Man liest Zeitung, um möglichst all das mitzubekommen, was aktuell und interessant sein könnte – eine Fachzeitschrift, um die fachbezogenen Strömungen und neuesten Trends nicht zu verpassen. Deshalb greifen wir hier auf der Chorszeneseite aus gegebenem Anlass eine Abfolge von 26 hoch interessanten Kommentaren (Stand 15. Januar)) zu einem Beitrag im „Bad Blog of Musick“ vom 8. Januar auf und machen gleichzeitig ein wenig Werbung in eigener Sache für die online-Plattformen der nmz.
Denn längst nicht mehr finden die Fachdiskussionen (ausschließlich) in Leserbriefforen der Printmedien statt, längst bietet das Internet die Möglichkeit einer Diskussion quasi in Echtzeit. Und diese Mischung aus Spontaneität wie bei einer Livediskussion mit mehreren Menschen in einem Raum und dem dann doch möglichen Taktieren, wann und wie man den nächsten Kommentar setzt und ob man vor dem Abschicken noch eine Formulierung verändert oder nicht, hat schon was. Es lohnt sich auch für die aufbrechende Chorszene, sich im Netz nicht nur nach kostenlosen Noten und Fortbildungsveranstaltungen umzusehen, sondern auch ein wenig den Finger an den Puls der Zeit zu legen. Was und wie da gedacht wird, holen wir hier in den altehrwürdigen Raum des Gedruckten.

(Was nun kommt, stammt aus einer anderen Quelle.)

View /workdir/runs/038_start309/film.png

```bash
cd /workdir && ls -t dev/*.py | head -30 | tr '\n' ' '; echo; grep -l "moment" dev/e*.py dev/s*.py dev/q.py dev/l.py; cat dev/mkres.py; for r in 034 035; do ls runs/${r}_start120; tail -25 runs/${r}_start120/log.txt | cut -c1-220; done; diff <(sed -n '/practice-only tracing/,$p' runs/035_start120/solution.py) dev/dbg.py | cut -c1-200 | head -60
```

Im angesprochenen Beitrag und den Folgekommentaren ging es zunächst um Eric Whitacre. In der Überschrift des Ausgangsbeitrags wird er als „der gute Hirte Orwell’schen Big-Brother-Chorgesangs“ betitelt. In einer sehr amüsant zu lesenden Einleitung geht es Alexander Strauch zuerst um die Inszenierungen des von Whitacre erfundenen „virtual choir“. Es lässt sich schwer widersprechen und interessanterweise tut dies in diesem Punkt auch kein einziger der Kommentatoren: Das ist entweder eigenverantwortete und übertriebene Selbstdarstellung in Reinkultur oder Selbstaufgabe zugunsten einer Totalvermarktung in Form von Personenkult. Auch wird kurz und sehr tief treffend ein Problem angesprochen, das wahrlich nicht nur in diesem Zusammenhang existiert: Die einzelnen virtuell singenden Menschen werden instrumentalisiert und benutzt – wo ist da der Unterschied zum „Stimmvieh“, das der Selbstdarstellung von Dirigenten jeder Zeit zu dienen hatte? Wie gesagt entspinnt sich leider zu diesem mehr als kritikwürdigen Themenkomplex in der ganzen engagierten Diskussion kein Strang der Auseinandersetzung. Aber was bis zum 15. Januar 2013 nicht war, kann ja noch kommen…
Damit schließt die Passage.